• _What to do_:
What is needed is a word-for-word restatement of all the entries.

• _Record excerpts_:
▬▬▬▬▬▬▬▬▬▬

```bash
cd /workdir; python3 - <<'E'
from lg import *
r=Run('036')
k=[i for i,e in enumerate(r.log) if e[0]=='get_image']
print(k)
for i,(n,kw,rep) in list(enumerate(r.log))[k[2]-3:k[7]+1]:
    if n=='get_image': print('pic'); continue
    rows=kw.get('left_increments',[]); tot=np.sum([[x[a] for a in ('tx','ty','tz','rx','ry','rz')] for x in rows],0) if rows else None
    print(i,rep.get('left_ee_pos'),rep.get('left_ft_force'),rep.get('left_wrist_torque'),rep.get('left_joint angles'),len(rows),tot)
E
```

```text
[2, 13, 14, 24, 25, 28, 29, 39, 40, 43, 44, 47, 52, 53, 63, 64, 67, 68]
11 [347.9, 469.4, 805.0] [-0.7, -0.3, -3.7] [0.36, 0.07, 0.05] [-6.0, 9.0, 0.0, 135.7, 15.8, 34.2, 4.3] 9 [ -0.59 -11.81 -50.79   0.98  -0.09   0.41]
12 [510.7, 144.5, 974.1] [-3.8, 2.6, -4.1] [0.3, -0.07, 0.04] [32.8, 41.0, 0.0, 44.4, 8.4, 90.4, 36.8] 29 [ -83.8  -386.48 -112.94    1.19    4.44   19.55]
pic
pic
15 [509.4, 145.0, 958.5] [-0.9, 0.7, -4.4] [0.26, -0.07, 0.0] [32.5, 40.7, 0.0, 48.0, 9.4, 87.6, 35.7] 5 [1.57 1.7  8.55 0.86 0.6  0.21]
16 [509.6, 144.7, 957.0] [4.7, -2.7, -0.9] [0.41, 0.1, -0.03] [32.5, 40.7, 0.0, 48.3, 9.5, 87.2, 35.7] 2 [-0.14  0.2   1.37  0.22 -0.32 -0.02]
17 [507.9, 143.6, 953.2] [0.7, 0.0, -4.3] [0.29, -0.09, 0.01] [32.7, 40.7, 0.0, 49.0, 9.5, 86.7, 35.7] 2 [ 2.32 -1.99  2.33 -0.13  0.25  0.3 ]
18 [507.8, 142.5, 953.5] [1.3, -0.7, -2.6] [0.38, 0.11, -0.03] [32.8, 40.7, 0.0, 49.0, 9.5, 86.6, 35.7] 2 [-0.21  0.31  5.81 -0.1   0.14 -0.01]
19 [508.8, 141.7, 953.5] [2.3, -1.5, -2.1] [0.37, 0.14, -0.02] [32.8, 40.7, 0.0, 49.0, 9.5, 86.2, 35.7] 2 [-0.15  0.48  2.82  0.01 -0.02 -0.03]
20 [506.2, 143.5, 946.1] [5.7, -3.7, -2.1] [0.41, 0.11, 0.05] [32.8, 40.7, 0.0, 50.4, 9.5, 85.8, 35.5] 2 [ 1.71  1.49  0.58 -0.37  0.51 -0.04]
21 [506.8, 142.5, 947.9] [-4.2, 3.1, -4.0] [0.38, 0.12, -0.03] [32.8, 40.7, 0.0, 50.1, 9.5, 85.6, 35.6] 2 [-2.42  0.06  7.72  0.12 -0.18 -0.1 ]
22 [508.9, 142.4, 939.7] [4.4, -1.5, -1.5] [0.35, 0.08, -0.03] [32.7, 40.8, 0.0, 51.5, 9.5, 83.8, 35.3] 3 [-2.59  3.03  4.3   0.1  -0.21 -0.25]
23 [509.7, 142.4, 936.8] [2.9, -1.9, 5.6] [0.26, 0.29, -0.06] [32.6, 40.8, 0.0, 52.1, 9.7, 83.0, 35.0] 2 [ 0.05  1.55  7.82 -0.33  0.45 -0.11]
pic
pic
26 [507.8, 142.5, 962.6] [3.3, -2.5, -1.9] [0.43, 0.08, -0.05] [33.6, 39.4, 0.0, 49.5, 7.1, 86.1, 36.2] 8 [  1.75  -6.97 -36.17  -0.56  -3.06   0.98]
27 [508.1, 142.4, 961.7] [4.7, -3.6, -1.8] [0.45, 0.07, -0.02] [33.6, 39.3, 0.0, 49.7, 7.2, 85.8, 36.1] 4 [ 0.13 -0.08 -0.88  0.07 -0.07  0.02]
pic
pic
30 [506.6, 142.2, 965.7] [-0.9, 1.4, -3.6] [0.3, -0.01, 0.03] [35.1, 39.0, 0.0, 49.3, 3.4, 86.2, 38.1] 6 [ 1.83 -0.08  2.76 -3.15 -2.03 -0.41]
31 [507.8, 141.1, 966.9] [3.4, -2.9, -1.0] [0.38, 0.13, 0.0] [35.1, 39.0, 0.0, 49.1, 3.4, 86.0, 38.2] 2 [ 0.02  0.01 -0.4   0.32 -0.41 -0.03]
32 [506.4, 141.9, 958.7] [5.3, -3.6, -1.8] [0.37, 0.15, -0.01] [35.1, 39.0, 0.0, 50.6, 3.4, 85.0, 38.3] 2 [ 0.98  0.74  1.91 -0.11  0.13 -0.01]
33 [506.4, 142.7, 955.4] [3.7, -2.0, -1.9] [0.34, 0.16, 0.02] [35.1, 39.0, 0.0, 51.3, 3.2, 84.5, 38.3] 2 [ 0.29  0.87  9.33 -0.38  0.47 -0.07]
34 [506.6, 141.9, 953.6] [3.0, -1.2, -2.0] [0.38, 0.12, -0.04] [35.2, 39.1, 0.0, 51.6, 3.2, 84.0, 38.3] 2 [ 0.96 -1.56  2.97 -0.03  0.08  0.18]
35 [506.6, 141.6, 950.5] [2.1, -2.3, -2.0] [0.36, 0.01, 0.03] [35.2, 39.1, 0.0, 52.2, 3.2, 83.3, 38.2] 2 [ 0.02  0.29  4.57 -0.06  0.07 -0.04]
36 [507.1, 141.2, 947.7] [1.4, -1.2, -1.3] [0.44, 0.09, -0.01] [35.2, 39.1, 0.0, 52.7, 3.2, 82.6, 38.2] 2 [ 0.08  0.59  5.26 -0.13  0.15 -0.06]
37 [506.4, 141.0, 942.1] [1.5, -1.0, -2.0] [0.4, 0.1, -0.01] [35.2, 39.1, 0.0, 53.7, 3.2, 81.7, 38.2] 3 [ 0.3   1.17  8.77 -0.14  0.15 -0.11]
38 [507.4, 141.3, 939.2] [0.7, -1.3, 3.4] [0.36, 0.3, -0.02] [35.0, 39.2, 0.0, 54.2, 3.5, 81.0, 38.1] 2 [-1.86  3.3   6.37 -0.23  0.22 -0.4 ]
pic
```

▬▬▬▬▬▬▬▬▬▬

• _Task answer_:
```bash
cd /workdir; python3 - <<'E'
from lg import *
r=Run('036')
k=[i for i,e in enumerate(r.log) if e[0]=='get_image']
print(k)
for i,(n,kw,rep) in list(enumerate(r.log))[k[2]-3:k[7]+1]:
    if n=='get_image': print('pic'); continue
    rows=kw.get('left_increments',[]); tot=np.sum([[x[a] for a in ('tx','ty','tz','rx','ry','rz')] for x in rows],0) if rows else None
    print(i,rep.get('left_ee_pos'),rep.get('left_ft_force'),rep.get('left_wrist_torque'),rep.get('left_joint angles'),len(rows),tot)
E
```

```text
[2, 13, 14, 24, 25, 28, 29, 39, 40, 43, 44, 47, 52, 53, 63, 64, 67, 68]
11 [347.9, 469.4, 805.0] [-0.7, -0.3, -3.7] [0.36, 0.07, 0.05] [-6.0, 9.0, 0.0, 135.7, 15.8, 34.2, 4.3] 9 [ -0.59 -11.81 -50.79   0.98  -0.09   0.41]
12 [510.7, 144.5, 974.1] [-3.8, 2.6, -4.1] [0.3, -0.07, 0.04] [32.8, 41.0, 0.0, 44.4, 8.4, 90.4, 36.8] 29 [ -83.8  -386.48 -112.94    1.19    4.44   19.55]
pic
pic
15 [509.4, 145.0, 958.5] [-0.9, 0.7, -4.4] [0.26, -0.07, 0.0] [32.5, 40.7, 0.0, 48.0, 9.4, 87.6, 35.7] 5 [1.57 1.7  8.55 0.86 0.6  0.21]
16 [509.6, 144.7, 957.0] [4.7, -2.7, -0.9] [0.41, 0.1, -0.03] [32.5, 40.7, 0.0, 48.3, 9.5, 87.2, 35.7] 2 [-0.14  0.2   1.37  0.22 -0.32 -0.02]
17 [507.9, 143.6, 953.2] [0.7, 0.0, -4.3] [0.29, -0.09, 0.01] [32.7, 40.7, 0.0, 49.0, 9.5, 86.7, 35.7] 2 [ 2.32 -1.99  2.33 -0.13  0.25  0.3 ]
18 [507.8, 142.5, 953.5] [1.3, -0.7, -2.6] [0.38, 0.11, -0.03] [32.8, 40.7, 0.0, 49.0, 9.5, 86.6, 35.7] 2 [-0.21  0.31  5.81 -0.1   0.14 -0.01]
19 [508.8, 141.7, 953.5] [2.3, -1.5, -2.1] [0.37, 0.14, -0.02] [32.8, 40.7, 0.0, 49.0, 9.5, 86.2, 35.7] 2 [-0.15  0.48  2.82  0.01 -0.02 -0.03]
20 [506.2, 143.5, 946.1] [5.7, -3.7, -2.1] [0.41, 0.11, 0.05] [32.8, 40.7, 0.0, 50.4, 9.5, 85.8, 35.5] 2 [ 1.71  1.49  0.58 -0.37  0.51 -0.04]
21 [506.8, 142.5, 947.9] [-4.2, 3.1, -4.0] [0.38, 0.12, -0.03] [32.8, 40.7, 0.0, 50.1, 9.5, 85.6, 35.6] 2 [-2.42  0.06  7.72  0.12 -0.18 -0.1 ]
22 [508.9, 142.4, 939.7] [4.4, -1.5, -1.5] [0.35, 0.08, -0.03] [32.7, 40.8, 0.0, 51.5, 9.5, 83.8, 35.3] 3 [-2.59  3.03  4.3   0.1  -0.21 -0.25]
23 [509.7, 142.4, 936.8] [2.9, -1.9, 5.6] [0.26, 0.29, -0.06] [32.6, 40.8, 0.0, 52.1, 9.7, 83.0, 35.0] 2 [ 0.05  1.55  7.82 -0.33  0.45 -0.11]
pic
pic
26 [507.8, 142.5, 962.6] [3.3, -2.5, -1.9] [0.43, 0.08, -0.05] [33.6, 39.4, 0.0, 49.5, 7.1, 86.1, 36.2] 8 [  1.75  -6.97 -36.17  -0.56  -3.06   0.98]
27 [508.1, 142.4, 961.7] [4.7, -3.6, -1.8] [0.45, 0.07, -0.02] [33.6, 39.3, 0.0, 49.7, 7.2, 85.8, 36.1] 4 [ 0.13 -0.08 -0.88  0.07 -0.07  0.02]
pic
pic
30 [506.6, 142.2, 965.7] [-0.9, 1.4, -3.6] [0.3, -0.01, 0.03] [35.1, 39.0, 0.0, 49.3, 3.4, 86.2, 38.1] 6 [ 1.83 -0.08  2.76 -3.15 -2.03 -0.41]
31 [507.8, 141.1, 966.9] [3.4, -2.9, -1.0] [0.38, 0.13, 0.0] [35.1, 39.0, 0.0, 49.1, 3.4, 86.0, 38.2] 2 [ 0.02  0.01 -0.4   0.32 -0.41 -0.03]
32 [506.4, 141.9, 958.7] [5.3, -3.6, -1.8] [0.37, 0.15, -0.01] [35.1, 39.0, 0.0, 50.6, 3.4, 85.0, 38.3] 2 [ 0.98  0.74  1.91 -0.11  0.13 -0.01]
33 [506.4, 142.7, 955.4] [3.7, -2.0, -1.9] [0.34, 0.16, 0.02] [35.1, 39.0, 0.0, 51.3, 3.2, 84.5, 38.3] 2 [ 0.29  0.87  9.33 -0.38  0.47 -0.07]
34 [506.6, 141.9, 953.6] [3.0, -1.2, -2.0] [0.38, 0.12, -0.04] [35.2, 39.1, 0.0, 51.6, 3.2, 84.0, 38.3] 2 [ 0.96 -1.56  2.97 -0.03  0.08  0.18]
35 [506.6, 141.6, 950.5] [2.1, -2.3, -2.0] [0.36, 0.01, 0.03] [35.2, 39.1, 0.0, 52.2, 3.2, 83.3, 38.2] 2 [ 0.02  0.29  4.57 -0.06  0.07 -0.04]
36 [507.1, 141.2, 947.7] [1.4, -1.2, -1.3] [0.44, 0.09, -0.01] [35.2, 39.1, 0.0, 52.7, 3.2, 82.6, 38.2] 2 [ 0.08  0.59  5.26 -0.13  0.15 -0.06]
37 [506.4, 141.0, 942.1] [1.5, -1.0, -2.0] [0.4, 0.1, -0.01] [35.2, 39.1, 0.0, 53.7, 3.2, 81.7, 38.2] 3 [ 0.3   1.17  8.77 -0.14  0.15 -0.11]
38 [507.4, 141.3, 939.2] [0.7, -1.3, 3.4] [0.36, 0.3, -0.02] [35.0, 39.2, 0.0, 54.2, 3.5, 81.0, 38.1] 2 [-1.86  3.3   6.37 -0.23  0.22 -0.4 ]
pic
```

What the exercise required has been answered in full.